On November 17, the U.S. Court of Appeals for the Third Circuit (the “Court”) made clear its stance on the question of enforceability of make-whole provisions in bankruptcy. Bucking the recent trend seen in cases such as In re MPM Silicones, LLC, No. 14-22503-RDD, 2014 WL 4436335 (Bankr. S.D.N.Y. Sept. 9, 2014), aff’d, 531 B.R.321 (S.D.N.Y. 2015) (“Momentive”), the Court determined that such provisions, which are intended to compensate lenders for interest lost when borrowers pay notes prior to a specific date, are enforceable in bankruptcy notwithstanding the fact that bankruptcy filings often accelerate maturity.
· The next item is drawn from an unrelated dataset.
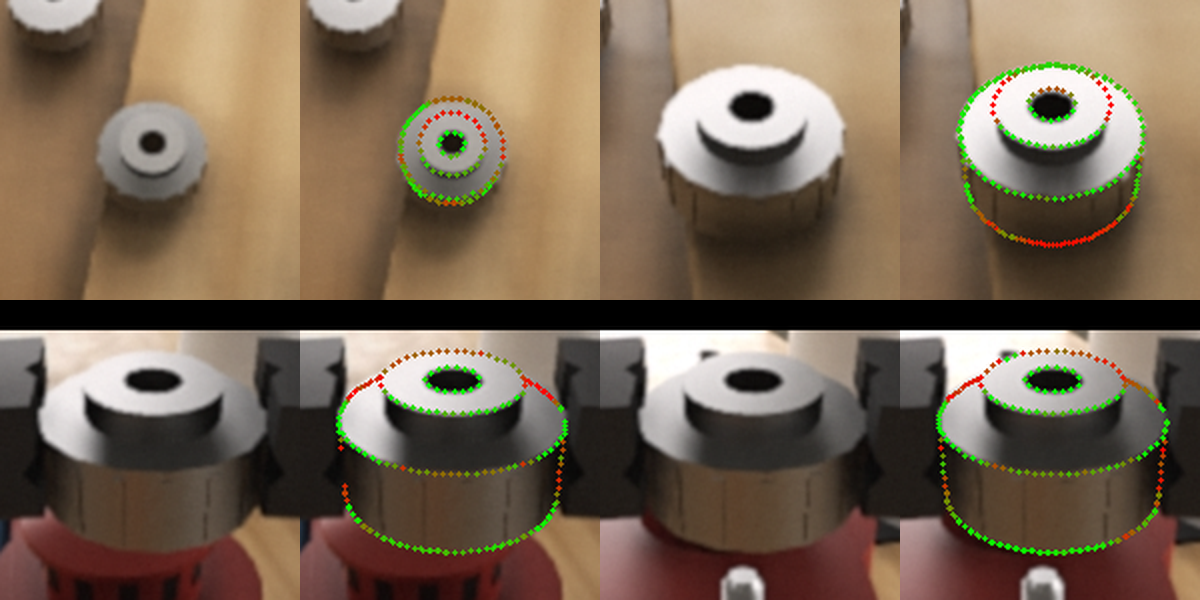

Background and the Bankruptcy Court Decision -
The debtors in the case, Energy Future Intermediate Holding Company LLC and EFIH Finance Inc. (collectively, “EFIH”), issued notes governed by two indentures, a first-lien indenture and a second-lien indenture. Each indenture contained a make-whole provision, termed an “Optional Redemption Provision,” which provided that, prior to a specific date (different in each indenture, each a “Make-Whole Deadline”), EFIH could redeem all or part of the notes at a redemption price equal to the principal amount of the notes redeemed plus a make-whole premium. Each indenture also contained a separate acceleration provision that made all outstanding notes immediately due and payable if EFIH filed for bankruptcy. The acceleration provisions gave the noteholders the right to rescind any acceleration.